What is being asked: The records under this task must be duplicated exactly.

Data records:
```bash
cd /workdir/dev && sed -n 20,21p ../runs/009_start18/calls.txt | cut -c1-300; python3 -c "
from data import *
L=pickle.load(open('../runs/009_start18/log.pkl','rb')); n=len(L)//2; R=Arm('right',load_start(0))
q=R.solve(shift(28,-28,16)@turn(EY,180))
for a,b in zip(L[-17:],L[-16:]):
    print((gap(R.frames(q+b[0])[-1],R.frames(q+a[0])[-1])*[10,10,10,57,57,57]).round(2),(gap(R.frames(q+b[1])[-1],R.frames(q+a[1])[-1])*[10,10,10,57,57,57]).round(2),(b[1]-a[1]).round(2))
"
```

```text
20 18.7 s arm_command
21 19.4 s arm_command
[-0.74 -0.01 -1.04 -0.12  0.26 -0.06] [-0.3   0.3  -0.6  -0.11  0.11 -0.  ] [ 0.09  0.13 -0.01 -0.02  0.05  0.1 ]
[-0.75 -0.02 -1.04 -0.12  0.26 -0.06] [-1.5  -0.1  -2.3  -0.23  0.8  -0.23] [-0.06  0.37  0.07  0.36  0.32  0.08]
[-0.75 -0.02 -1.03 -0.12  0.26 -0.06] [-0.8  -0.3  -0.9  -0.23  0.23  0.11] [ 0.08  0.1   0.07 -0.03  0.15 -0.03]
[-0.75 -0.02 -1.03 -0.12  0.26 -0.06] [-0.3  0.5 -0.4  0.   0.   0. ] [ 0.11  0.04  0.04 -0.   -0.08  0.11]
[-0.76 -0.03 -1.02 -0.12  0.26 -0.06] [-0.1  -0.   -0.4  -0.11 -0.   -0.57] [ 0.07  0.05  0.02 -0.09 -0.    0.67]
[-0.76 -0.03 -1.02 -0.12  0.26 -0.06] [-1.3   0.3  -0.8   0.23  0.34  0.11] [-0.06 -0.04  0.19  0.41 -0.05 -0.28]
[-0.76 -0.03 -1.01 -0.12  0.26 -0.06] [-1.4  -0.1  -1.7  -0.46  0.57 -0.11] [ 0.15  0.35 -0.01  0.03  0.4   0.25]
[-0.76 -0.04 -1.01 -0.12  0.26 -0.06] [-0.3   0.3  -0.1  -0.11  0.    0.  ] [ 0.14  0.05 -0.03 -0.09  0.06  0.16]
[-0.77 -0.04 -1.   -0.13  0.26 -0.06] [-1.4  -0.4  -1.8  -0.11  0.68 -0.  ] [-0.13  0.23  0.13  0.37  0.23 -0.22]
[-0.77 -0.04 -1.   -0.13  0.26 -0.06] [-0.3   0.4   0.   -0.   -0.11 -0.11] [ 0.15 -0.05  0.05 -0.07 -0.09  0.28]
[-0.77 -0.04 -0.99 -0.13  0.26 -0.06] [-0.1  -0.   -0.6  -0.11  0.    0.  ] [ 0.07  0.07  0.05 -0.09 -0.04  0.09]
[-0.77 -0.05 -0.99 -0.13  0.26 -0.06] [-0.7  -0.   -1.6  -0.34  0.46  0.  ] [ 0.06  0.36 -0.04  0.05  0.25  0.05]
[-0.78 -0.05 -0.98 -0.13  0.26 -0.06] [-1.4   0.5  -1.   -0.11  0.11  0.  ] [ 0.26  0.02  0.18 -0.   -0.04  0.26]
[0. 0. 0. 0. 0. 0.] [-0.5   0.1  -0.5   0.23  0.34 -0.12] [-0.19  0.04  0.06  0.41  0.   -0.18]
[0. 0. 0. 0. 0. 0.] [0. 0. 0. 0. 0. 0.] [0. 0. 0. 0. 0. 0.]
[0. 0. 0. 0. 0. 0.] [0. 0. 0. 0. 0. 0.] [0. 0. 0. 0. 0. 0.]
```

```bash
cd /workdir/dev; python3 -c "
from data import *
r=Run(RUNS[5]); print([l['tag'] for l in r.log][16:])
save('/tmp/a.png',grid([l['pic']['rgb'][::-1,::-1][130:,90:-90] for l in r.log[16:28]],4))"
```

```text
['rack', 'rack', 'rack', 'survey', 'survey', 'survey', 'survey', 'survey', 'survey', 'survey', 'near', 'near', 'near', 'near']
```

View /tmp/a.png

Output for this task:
```bash
cd /workdir/dev && sed -n 20,21p ../runs/009_start18/calls.txt | cut -c1-300; python3 -c "
from data import *
L=pickle.load(open('../runs/009_start18/log.pkl','rb')); n=len(L)//2; R=Arm('right',load_start(0))
q=R.solve(shift(28,-28,16)@turn(EY,180))
for a,b in zip(L[-17:],L[-16:]):
    print((gap(R.frames(q+b[0])[-1],R.frames(q+a[0])[-1])*[10,10,10,57,57,57]).round(2),(gap(R.frames(q+b[1])[-1],R.frames(q+a[1])[-1])*[10,10,10,57,57,57]).round(2),(b[1]-a[1]).round(2))
"
```

```text
20 18.7 s arm_command
21 19.4 s arm_command
[-0.74 -0.01 -1.04 -0.12  0.26 -0.06] [-0.3   0.3  -0.6  -0.11  0.11 -0.  ] [ 0.09  0.13 -0.01 -0.02  0.05  0.1 ]
[-0.75 -0.02 -1.04 -0.12  0.26 -0.06] [-1.5  -0.1  -2.3  -0.23  0.8  -0.23] [-0.06  0.37  0.07  0.36  0.32  0.08]
[-0.75 -0.02 -1.03 -0.12  0.26 -0.06] [-0.8  -0.3  -0.9  -0.23  0.23  0.11] [ 0.08  0.1   0.07 -0.03  0.15 -0.03]
[-0.75 -0.02 -1.03 -0.12  0.26 -0.06] [-0.3  0.5 -0.4  0.   0.   0. ] [ 0.11  0.04  0.04 -0.   -0.08  0.11]
[-0.76 -0.03 -1.02 -0.12  0.26 -0.06] [-0.1  -0.   -0.4  -0.11 -0.   -0.57] [ 0.07  0.05  0.02 -0.09 -0.    0.67]
[-0.76 -0.03 -1.02 -0.12  0.26 -0.06] [-1.3   0.3  -0.8   0.23  0.34  0.11] [-0.06 -0.04  0.19  0.41 -0.05 -0.28]
[-0.76 -0.03 -1.01 -0.12  0.26 -0.06] [-1.4  -0.1  -1.7  -0.46  0.57 -0.11] [ 0.15  0.35 -0.01  0.03  0.4   0.25]
[-0.76 -0.04 -1.01 -0.12  0.26 -0.06] [-0.3   0.3  -0.1  -0.11  0.    0.  ] [ 0.14  0.05 -0.03 -0.09  0.06  0.16]
[-0.77 -0.04 -1.   -0.13  0.26 -0.06] [-1.4  -0.4  -1.8  -0.11  0.68 -0.  ] [-0.13  0.23  0.13  0.37  0.23 -0.22]
[-0.77 -0.04 -1.   -0.13  0.26 -0.06] [-0.3   0.4   0.   -0.   -0.11 -0.11] [ 0.15 -0.05  0.05 -0.07 -0.09  0.28]
[-0.77 -0.04 -0.99 -0.13  0.26 -0.06] [-0.1  -0.   -0.6  -0.11  0.    0.  ] [ 0.07  0.07  0.05 -0.09 -0.04  0.09]
[-0.77 -0.05 -0.99 -0.13  0.26 -0.06] [-0.7  -0.   -1.6  -0.34  0.46  0.  ] [ 0.06  0.36 -0.04  0.05  0.25  0.05]
[-0.78 -0.05 -0.98 -0.13  0.26 -0.06] [-1.4   0.5  -1.   -0.11  0.11  0.  ] [ 0.26  0.02  0.18 -0.   -0.04  0.26]
[0. 0. 0. 0. 0. 0.] [-0.5   0.1  -0.5   0.23  0.34 -0.12] [-0.19  0.04  0.06  0.41  0.   -0.18]
[0. 0. 0. 0. 0. 0.] [0. 0. 0. 0. 0. 0.] [0. 0. 0. 0. 0. 0.]
[0. 0. 0. 0. 0. 0.] [0. 0. 0. 0. 0. 0.] [0. 0. 0. 0. 0. 0.]
```

```bash
cd /workdir/dev; python3 -c "
from data import *
r=Run(RUNS[5]); print([l['tag'] for l in r.log][16:])
save('/tmp/a.png',grid([l['pic']['rgb'][::-1,::-1][130:,90:-90] for l in r.log[16:28]],4))"
```

```text
['rack', 'rack', 'rack', 'survey', 'survey', 'survey', 'survey', 'survey', 'survey', 'survey', 'near', 'near', 'near', 'near']
```

View /tmp/a.png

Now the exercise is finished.